I have designed and evaluated a set of protocols that implement a
scalable P2P desktop grid computing system for executing Grid
applications on widely distributed sets of resources. Such
infrastructure must be decentralized, robust, highly available and
scalable, while effectively mapping application instances to available
resources throughout the system (called matchmaking).

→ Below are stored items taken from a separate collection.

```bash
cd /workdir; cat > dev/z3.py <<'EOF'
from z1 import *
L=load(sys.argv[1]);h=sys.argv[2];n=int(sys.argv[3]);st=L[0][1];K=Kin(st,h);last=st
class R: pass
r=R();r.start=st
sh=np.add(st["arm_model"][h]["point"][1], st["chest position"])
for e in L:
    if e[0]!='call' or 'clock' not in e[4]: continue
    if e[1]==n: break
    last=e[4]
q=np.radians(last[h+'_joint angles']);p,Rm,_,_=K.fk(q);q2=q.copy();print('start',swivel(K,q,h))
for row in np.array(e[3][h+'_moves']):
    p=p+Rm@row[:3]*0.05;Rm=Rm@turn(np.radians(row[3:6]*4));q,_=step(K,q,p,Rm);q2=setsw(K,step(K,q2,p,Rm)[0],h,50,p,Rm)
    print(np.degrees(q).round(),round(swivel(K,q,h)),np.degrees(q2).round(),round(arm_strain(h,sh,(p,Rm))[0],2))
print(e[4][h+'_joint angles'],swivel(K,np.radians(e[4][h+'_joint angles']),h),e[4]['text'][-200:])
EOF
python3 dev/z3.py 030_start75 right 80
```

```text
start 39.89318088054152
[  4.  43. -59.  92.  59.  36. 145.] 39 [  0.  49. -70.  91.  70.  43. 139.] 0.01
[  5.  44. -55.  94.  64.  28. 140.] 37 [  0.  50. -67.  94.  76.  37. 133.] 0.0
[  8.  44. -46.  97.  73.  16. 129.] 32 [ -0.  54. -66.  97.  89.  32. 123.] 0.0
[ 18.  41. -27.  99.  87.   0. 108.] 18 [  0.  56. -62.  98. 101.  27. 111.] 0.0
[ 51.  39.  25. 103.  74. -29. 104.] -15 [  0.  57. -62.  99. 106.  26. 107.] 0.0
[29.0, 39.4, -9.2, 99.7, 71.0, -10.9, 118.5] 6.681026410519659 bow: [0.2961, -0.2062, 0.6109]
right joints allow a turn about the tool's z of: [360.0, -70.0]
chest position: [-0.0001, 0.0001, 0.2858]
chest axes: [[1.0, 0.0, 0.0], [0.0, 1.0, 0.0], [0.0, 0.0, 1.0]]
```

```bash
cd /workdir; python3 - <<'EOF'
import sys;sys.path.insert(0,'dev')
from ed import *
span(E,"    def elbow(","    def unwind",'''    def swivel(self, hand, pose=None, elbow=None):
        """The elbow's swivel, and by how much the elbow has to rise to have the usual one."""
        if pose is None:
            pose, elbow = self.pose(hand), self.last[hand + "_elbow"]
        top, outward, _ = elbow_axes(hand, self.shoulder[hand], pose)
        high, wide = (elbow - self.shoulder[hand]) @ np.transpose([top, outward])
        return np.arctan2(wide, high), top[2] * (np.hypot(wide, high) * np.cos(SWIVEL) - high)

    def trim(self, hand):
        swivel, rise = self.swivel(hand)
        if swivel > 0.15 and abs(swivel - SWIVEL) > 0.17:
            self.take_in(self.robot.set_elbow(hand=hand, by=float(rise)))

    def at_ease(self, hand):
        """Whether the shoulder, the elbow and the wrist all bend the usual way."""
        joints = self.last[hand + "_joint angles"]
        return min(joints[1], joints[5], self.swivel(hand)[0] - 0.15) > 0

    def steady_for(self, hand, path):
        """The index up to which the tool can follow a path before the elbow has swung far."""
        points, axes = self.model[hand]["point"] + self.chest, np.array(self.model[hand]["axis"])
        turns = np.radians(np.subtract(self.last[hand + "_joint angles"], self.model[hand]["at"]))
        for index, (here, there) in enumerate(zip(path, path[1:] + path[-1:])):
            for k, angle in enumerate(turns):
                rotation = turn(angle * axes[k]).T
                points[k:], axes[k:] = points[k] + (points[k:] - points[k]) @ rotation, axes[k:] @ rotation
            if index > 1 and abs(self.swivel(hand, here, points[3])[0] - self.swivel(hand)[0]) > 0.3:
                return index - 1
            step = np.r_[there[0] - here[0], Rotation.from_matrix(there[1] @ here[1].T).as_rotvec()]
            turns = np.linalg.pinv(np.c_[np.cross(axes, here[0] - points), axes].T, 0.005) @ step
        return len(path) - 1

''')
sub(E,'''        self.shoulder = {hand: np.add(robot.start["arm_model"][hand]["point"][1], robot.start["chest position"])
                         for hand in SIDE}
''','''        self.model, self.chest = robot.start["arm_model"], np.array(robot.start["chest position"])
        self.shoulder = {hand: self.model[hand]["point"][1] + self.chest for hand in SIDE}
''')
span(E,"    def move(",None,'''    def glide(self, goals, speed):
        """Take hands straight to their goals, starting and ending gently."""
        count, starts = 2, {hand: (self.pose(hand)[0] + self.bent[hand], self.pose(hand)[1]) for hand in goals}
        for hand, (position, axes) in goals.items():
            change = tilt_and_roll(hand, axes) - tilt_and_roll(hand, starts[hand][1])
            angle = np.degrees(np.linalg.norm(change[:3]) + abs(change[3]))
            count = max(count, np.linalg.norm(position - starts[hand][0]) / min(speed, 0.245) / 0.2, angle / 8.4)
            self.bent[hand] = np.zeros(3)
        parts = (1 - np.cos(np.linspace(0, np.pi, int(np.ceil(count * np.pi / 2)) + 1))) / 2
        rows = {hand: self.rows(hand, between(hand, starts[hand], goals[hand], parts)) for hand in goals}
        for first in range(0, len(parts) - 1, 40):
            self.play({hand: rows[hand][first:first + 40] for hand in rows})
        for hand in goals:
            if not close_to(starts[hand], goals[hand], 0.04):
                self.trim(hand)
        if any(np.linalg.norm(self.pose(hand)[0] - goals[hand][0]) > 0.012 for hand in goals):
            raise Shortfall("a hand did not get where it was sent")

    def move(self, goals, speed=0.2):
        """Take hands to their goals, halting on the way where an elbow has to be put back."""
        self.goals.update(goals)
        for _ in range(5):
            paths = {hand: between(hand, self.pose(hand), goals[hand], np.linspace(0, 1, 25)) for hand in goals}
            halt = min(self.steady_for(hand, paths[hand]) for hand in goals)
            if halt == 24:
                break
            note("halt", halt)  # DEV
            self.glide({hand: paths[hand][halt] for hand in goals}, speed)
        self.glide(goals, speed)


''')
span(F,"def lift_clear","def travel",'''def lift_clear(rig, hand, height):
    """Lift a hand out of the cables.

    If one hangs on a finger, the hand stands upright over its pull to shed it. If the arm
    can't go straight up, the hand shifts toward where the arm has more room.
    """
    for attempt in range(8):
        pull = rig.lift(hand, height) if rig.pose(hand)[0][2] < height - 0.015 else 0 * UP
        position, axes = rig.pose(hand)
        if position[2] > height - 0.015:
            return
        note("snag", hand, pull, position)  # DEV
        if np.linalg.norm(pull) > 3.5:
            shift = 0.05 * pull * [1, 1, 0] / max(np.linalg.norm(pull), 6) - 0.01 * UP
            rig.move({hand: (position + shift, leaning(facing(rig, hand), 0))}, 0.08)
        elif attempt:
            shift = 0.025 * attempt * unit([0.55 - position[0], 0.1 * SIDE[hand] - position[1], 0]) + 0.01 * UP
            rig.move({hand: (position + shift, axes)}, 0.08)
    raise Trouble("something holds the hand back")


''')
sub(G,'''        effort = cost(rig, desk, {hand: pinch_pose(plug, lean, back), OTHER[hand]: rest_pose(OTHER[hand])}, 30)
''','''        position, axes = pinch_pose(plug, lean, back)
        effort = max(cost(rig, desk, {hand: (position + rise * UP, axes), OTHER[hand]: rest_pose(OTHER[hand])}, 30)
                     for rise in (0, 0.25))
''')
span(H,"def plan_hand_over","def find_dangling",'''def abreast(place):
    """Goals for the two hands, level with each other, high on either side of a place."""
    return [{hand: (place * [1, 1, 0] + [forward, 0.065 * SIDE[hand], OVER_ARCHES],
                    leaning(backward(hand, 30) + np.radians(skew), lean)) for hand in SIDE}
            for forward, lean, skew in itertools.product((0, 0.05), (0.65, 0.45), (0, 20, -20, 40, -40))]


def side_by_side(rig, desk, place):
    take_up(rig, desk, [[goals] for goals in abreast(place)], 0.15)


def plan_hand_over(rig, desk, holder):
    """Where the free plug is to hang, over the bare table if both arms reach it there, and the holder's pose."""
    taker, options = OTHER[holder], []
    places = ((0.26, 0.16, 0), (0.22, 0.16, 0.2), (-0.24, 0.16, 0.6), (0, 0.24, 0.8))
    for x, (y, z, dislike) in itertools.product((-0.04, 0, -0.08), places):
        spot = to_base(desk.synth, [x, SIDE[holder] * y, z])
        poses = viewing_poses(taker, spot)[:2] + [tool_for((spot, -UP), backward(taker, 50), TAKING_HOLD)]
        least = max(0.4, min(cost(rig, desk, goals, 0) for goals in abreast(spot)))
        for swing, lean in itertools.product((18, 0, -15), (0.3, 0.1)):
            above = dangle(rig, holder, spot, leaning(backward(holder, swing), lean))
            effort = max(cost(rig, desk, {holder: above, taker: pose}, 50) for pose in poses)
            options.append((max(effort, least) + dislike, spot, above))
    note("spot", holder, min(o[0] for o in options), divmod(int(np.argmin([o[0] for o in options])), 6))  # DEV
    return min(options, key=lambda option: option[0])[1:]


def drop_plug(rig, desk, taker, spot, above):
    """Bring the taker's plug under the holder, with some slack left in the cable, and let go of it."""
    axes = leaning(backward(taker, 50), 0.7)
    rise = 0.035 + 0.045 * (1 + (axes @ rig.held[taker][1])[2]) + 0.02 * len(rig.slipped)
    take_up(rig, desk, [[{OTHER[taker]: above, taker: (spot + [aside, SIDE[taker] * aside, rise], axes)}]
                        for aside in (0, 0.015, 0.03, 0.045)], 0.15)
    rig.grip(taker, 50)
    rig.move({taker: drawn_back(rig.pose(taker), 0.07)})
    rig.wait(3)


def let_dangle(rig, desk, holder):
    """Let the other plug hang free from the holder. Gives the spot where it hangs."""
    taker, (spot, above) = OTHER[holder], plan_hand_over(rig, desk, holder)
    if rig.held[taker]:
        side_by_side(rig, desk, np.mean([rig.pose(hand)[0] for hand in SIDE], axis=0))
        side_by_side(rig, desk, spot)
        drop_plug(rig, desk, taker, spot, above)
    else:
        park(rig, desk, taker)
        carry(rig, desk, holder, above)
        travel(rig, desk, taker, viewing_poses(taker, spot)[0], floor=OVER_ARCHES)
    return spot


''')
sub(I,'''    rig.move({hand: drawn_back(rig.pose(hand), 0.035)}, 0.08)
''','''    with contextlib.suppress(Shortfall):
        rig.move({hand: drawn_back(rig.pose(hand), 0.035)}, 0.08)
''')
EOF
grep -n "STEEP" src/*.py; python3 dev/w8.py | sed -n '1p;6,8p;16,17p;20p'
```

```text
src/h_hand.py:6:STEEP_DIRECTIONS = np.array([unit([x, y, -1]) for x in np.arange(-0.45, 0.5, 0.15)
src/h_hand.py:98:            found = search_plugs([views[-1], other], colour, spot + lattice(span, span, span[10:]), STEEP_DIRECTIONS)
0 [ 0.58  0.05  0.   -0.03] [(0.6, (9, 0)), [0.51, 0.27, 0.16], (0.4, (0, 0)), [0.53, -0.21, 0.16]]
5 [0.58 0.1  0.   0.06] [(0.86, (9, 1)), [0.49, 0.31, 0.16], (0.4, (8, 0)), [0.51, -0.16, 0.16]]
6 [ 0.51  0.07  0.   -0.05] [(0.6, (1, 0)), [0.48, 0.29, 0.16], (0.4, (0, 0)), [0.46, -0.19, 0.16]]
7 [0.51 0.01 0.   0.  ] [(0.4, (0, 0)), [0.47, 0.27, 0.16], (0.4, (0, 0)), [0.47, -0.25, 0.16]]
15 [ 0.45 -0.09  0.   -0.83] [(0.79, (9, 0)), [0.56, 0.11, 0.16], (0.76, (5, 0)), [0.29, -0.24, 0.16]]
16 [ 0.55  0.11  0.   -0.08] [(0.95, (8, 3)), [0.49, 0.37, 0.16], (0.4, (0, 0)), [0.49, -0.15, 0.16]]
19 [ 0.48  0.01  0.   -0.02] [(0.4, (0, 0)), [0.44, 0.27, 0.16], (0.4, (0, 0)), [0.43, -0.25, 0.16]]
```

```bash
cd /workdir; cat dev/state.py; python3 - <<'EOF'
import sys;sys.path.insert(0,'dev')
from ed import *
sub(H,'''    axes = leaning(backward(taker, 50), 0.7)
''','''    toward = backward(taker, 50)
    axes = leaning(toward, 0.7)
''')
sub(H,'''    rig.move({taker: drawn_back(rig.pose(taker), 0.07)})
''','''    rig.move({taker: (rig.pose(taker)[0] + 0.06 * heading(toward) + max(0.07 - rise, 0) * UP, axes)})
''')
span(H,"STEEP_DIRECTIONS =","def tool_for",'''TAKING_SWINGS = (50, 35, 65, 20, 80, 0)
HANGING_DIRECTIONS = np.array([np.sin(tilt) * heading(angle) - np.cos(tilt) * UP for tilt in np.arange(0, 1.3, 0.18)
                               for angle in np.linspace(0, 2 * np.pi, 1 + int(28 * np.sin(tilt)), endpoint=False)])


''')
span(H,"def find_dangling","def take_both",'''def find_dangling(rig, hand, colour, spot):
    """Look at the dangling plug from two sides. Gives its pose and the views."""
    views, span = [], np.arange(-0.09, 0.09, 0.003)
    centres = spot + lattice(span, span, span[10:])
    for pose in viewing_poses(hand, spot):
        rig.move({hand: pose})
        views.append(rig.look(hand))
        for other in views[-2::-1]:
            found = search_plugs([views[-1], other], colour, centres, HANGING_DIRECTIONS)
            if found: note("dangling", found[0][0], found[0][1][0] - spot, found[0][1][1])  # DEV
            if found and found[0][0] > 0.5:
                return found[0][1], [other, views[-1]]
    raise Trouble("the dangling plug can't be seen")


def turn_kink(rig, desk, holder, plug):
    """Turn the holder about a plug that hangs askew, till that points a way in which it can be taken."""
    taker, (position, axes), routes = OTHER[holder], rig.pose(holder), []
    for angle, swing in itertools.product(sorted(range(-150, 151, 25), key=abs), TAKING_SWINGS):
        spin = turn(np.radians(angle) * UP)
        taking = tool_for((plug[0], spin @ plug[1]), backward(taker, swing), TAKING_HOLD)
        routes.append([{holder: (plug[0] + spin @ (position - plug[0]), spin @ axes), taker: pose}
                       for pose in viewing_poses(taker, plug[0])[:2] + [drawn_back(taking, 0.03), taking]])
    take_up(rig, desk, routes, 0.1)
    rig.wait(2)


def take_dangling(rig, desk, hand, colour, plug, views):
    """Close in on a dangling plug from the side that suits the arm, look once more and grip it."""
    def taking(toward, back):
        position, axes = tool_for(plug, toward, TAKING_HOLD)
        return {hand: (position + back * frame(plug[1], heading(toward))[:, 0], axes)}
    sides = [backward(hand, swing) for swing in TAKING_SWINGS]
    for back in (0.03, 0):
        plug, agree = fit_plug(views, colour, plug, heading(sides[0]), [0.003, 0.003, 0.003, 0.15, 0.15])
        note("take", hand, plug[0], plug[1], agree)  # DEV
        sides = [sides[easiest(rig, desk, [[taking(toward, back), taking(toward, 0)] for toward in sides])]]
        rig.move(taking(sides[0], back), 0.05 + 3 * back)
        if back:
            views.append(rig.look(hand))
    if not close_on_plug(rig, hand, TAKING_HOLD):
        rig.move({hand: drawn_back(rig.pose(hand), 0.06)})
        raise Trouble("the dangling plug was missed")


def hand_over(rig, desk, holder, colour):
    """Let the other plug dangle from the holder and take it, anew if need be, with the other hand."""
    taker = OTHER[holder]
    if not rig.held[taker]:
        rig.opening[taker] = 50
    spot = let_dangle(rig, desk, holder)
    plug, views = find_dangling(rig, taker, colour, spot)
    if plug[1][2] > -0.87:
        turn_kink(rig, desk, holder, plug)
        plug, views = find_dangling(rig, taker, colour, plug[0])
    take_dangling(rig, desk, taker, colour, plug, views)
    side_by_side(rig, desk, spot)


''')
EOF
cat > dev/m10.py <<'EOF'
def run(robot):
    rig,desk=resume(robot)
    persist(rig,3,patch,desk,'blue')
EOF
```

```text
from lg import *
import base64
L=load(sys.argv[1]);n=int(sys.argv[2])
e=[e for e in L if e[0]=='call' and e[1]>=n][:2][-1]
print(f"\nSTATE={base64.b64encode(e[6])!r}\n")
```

First of all, I address the problem of efficient matchmaking of jobs
to available system resources by employing customized
Content-Addressable Network (CAN) where each resource type corresponds
to a distinct dimension. With this approach, incoming jobs are matched
with system nodes through proximity in an N-dimensional resource
space. Second, I provide comprehensive load balancing mechanisms that
can greatly improve overall system throughput and response time
without using any centralized control or information about the
system. Finally, to remove any hot spots in the system where a small
number of nodes are processing a lot of system maintenance work, I
have designed a set of optimizations to minimize overall system
overheads and distribute them fairly among available system nodes. My
ultimate goal is to ensure that no node in the system becomes much
more heavily loaded than others, either because of executing jobs or
from system maintenance tasks. This is because every node in our
system is a peer, so that no node is acting as a pure server or a pure
client.
Throughout extensive experimental results, I show that the resulting
P2P desktop grid computing system is scalable and effective so that it
can efficiently match any type of resource requirements for jobs
simultaneously, while balancing load among multiple candidate nodes.